12:30 He says that if there is a right of existence, there cannot be a left of existence. It is in another text where he analyzes definition by definition a text that he has articulated too early. In which he analyzes all the definitions that are at the beginning of the first book of the elements of physics. And in his critique of the definition of the cancer diabetis, I remind you that Keven has published the number of the definition of the diabetis, it is the definition 17 in the second edition that he has, in which he defines the cancer diabetis as... A finger passing through the center, meeting the circle in two points and dividing it into two equal parts. So, he says, well, that's it, there's too much in there. First, it would be enough to say that it passes through the center. Because we can demonstrate, at that moment, what the circle meets. And he demonstrates, in general, in his commentary, that a finger that is one point inside the circle necessarily meets the circle in two points. This snake is a continuity principle because it has an interior point and an exterior point because we can prolong it indirectly. And then we can prolong it indirectly on one side of the interior point and on the other side of the interior point because it is this snake. Two points. So it demonstrates that. And then it also demonstrates, in this snake by the way, it calculates by its characteristic. The definition of the right is that everything that can be done on the right side can be done on the identical side of the other side. And that's what shows that the two sides are equal. Any questions? I would like to ask a question. Do you have any knowledge of how to work with these components? Well, he sent a piece to the Eglise, to Vigas, but Vigas was not at all interested in it.
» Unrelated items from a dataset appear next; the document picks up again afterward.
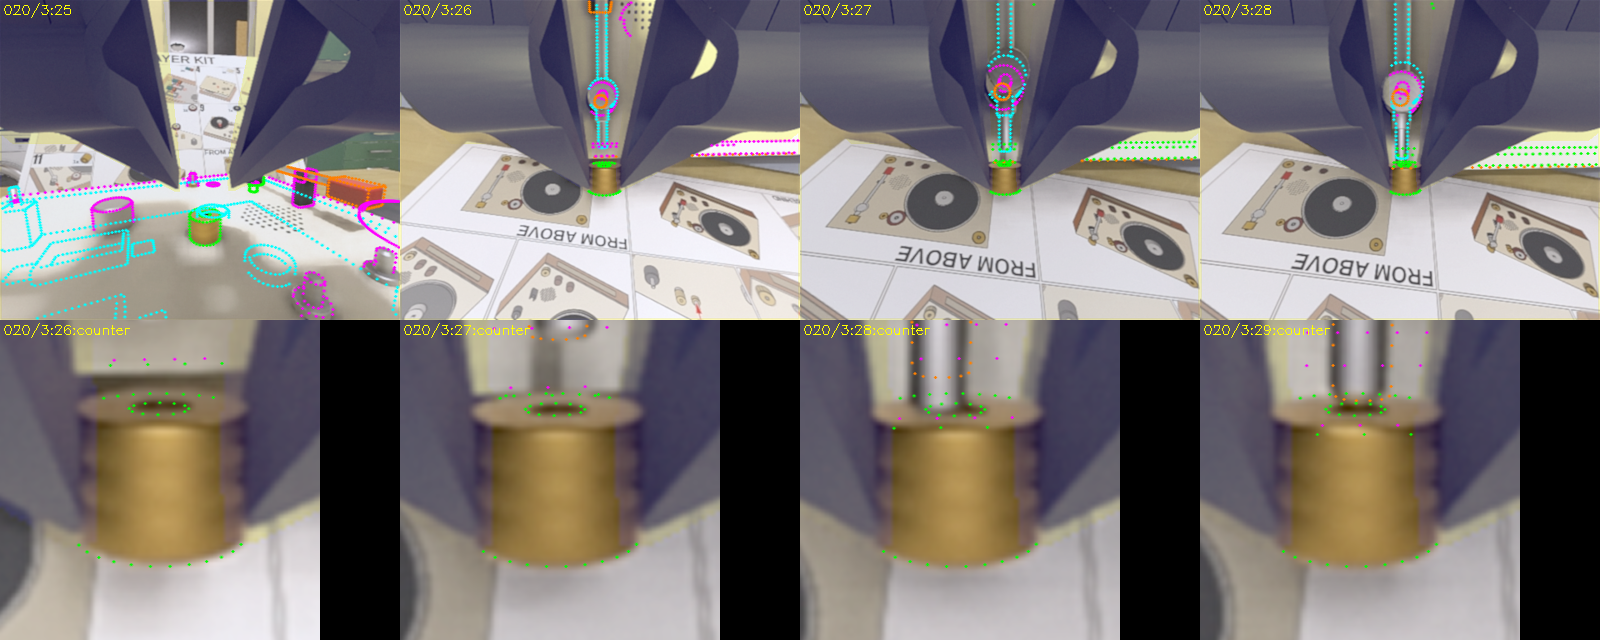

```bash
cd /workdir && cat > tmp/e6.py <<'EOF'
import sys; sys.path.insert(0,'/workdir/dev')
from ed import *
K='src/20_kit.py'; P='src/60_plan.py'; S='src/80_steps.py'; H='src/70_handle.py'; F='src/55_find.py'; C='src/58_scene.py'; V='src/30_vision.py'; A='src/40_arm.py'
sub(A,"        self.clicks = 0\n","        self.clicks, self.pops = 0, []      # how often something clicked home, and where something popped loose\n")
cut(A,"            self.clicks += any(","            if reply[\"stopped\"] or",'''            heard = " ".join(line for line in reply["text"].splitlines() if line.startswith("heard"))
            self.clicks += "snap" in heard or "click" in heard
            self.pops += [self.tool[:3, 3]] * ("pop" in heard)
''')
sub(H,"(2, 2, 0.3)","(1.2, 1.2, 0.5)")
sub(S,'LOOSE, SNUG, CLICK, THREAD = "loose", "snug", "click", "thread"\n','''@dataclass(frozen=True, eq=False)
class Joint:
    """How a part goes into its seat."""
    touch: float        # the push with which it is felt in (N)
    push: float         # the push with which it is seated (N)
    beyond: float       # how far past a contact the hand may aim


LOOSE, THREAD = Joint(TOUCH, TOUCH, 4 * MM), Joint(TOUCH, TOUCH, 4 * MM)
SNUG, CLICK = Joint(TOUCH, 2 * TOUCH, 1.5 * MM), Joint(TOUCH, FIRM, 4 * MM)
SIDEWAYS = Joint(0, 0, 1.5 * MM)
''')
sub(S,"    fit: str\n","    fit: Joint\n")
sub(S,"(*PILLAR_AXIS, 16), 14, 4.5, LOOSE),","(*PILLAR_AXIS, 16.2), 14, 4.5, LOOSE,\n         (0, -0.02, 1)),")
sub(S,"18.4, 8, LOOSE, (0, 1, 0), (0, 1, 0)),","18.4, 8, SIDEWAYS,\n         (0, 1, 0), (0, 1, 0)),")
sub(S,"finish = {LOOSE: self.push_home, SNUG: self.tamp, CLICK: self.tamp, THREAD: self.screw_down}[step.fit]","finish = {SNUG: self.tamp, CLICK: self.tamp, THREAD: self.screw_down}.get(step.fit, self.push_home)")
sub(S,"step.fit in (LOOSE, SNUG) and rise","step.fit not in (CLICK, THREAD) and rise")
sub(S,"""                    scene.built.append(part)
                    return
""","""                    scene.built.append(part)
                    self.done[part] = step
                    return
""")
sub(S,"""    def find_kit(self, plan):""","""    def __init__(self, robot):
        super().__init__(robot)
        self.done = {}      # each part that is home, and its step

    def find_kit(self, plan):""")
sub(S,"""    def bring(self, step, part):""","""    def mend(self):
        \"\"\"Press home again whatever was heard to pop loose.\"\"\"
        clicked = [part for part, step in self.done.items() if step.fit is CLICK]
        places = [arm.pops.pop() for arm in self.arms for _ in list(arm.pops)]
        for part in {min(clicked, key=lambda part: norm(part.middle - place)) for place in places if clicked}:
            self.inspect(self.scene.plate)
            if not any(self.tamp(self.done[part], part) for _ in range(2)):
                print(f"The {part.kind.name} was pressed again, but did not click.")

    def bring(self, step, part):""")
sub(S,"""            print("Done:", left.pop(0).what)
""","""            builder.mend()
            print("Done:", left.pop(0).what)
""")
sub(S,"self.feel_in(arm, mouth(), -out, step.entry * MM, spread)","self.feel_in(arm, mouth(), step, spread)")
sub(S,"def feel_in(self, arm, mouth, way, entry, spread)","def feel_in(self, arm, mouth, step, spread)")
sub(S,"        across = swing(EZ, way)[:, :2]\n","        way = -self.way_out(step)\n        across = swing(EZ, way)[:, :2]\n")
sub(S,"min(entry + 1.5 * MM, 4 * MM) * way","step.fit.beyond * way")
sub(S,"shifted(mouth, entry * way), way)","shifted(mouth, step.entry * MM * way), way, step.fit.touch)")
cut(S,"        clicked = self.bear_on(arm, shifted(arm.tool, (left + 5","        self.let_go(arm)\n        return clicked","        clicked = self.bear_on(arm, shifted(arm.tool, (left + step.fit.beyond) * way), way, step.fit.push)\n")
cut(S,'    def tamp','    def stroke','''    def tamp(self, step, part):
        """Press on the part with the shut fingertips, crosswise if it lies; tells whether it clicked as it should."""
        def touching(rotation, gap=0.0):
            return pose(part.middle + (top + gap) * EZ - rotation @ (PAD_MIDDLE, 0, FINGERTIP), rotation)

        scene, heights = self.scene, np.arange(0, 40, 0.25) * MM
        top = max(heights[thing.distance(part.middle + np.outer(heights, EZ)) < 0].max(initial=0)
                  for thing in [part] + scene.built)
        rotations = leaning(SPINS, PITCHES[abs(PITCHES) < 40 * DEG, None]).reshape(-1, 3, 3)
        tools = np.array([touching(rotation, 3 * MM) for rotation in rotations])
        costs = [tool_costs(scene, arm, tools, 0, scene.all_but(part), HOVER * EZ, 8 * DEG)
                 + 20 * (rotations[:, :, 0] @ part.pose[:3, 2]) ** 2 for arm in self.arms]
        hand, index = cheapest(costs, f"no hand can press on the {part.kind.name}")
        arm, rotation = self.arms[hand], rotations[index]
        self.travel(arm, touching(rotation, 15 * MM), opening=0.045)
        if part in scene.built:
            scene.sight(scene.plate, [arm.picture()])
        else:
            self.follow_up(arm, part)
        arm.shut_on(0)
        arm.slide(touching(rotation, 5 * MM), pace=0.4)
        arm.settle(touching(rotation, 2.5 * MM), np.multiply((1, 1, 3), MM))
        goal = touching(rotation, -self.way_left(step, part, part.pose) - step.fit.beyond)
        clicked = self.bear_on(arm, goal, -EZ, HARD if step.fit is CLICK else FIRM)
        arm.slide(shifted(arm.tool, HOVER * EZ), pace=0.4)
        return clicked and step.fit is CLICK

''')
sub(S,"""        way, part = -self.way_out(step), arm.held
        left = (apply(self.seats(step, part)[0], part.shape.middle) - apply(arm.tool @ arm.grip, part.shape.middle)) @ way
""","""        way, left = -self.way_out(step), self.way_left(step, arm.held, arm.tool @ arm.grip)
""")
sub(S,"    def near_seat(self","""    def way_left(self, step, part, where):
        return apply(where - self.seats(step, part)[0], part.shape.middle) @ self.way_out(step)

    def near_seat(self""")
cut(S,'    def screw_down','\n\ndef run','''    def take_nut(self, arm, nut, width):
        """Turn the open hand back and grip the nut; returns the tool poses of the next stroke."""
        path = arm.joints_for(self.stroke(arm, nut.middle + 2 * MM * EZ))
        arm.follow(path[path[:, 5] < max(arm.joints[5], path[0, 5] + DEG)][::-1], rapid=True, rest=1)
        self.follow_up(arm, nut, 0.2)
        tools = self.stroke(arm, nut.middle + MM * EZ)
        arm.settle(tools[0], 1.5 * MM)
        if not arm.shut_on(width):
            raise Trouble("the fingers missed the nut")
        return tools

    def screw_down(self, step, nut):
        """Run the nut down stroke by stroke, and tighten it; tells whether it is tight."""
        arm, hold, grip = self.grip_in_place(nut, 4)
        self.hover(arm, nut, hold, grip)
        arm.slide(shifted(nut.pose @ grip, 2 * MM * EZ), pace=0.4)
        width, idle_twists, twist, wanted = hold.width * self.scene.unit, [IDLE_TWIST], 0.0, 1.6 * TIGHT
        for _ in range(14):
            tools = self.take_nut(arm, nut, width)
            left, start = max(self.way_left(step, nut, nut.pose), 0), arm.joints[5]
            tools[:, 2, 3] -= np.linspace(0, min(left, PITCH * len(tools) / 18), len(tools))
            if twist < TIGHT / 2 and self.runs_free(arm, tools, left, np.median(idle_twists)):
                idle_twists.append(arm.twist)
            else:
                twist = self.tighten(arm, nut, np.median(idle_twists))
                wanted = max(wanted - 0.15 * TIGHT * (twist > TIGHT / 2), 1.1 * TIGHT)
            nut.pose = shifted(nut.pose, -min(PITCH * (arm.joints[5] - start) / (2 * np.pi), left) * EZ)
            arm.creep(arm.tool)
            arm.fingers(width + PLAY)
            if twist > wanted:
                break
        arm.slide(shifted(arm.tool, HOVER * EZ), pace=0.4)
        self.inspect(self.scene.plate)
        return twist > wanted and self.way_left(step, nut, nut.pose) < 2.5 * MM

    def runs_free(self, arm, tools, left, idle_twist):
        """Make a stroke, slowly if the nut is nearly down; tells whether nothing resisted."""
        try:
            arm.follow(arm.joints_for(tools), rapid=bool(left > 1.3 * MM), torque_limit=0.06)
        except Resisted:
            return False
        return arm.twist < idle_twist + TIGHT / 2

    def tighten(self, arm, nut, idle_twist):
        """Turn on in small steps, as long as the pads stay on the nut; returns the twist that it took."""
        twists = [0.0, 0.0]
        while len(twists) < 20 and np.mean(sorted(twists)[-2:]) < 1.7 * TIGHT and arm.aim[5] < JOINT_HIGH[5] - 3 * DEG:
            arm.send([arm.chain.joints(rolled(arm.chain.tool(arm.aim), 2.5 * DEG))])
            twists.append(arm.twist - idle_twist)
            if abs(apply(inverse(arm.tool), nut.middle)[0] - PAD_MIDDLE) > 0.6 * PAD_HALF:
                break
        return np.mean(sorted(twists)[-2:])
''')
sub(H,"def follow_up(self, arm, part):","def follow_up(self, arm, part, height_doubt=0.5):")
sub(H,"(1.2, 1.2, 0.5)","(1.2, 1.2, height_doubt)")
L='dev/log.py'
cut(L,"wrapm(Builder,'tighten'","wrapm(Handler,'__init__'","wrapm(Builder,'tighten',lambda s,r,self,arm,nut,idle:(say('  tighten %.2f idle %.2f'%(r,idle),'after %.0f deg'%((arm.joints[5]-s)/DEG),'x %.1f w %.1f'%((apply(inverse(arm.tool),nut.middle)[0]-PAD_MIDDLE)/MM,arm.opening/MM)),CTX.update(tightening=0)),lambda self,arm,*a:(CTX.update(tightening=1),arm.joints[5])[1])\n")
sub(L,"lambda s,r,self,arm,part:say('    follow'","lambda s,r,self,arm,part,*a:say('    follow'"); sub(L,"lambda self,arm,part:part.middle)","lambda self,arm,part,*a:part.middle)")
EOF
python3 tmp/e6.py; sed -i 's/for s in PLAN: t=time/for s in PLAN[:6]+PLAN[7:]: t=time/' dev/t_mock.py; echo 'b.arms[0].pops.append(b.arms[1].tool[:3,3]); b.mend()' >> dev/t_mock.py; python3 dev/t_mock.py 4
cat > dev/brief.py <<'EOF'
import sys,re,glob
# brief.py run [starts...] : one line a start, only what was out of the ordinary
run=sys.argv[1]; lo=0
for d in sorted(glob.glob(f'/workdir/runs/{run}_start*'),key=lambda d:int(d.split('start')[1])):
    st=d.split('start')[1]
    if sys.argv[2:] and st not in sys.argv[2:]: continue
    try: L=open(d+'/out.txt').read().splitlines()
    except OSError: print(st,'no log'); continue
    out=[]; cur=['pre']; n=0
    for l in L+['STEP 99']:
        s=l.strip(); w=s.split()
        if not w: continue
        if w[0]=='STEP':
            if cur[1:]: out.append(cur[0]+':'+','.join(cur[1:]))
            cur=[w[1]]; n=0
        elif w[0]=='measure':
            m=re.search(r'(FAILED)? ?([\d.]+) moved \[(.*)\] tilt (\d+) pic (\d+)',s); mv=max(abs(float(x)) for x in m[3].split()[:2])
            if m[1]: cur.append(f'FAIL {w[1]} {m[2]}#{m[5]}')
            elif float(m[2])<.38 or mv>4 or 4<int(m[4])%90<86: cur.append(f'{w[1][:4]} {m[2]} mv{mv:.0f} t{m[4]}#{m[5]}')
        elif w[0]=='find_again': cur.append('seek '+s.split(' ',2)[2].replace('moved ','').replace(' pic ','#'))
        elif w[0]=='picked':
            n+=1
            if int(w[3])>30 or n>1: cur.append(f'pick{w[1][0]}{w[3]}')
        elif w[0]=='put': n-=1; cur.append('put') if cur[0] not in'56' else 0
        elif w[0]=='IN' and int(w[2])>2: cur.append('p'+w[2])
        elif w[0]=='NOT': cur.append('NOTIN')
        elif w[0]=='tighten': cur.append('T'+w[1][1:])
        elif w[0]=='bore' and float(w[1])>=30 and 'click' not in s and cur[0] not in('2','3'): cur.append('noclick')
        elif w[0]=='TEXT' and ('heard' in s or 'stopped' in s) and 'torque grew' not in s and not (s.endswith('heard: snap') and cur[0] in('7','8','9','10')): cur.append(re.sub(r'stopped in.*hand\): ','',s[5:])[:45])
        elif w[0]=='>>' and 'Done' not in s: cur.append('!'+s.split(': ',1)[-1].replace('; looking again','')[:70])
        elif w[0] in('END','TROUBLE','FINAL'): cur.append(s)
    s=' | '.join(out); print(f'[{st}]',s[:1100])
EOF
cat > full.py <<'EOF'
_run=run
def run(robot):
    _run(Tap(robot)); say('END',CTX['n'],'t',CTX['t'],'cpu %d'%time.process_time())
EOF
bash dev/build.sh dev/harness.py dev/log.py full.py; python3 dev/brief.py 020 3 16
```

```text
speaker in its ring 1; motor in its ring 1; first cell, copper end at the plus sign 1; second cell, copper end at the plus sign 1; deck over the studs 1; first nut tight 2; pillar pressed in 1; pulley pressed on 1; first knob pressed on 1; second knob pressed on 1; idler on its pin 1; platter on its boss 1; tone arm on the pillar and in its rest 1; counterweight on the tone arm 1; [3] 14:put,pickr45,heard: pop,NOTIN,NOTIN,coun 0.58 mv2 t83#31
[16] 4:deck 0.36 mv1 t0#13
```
15:00 Everyone knows it completely. Vigas had this book in his hand too, he did only mathematical methods. And, well, it was really interesting. On the contrary, Rosenhausen considered that mathematics was preserved as a treasure, all the packages of mathematics he had used, and consequently, well, he didn't make anything of it himself, but he considered that, at the same time, there is a whole correspondence between Rosenhausen from 1698, there is an important correspondence between Rosenhausen and mathematics. This is a series in which we can see a series of problems that the author does not understand too well, so he asks questions and the author is the guide and he speaks like that. But it is not the same as the others. It has been known to publish the other problems of the Eiris. This edition, this is a reprise by Horst of the edition of Guérin which dates from 1840. We are in the 40s of the 10th century. And does his calculation give him the means to define a code? No, no, you can see from what I said that he immediately turned to the analysis of principles rather than to the resolution of problems here. He hoped to talk more about it later, but he won't be able to. That's all. Well, thank you to all the speakers, to all the speakers. Thank you for your attention.

17:30 Thank you for your attention. Subtitles by the Amara.org community Very good. Thanks to Rishi Muscovini, who worked on the transmission of the optical vision of mathematics into mathematics. Thank you, thank you. You're very kind, but for me it's a little more ergodic.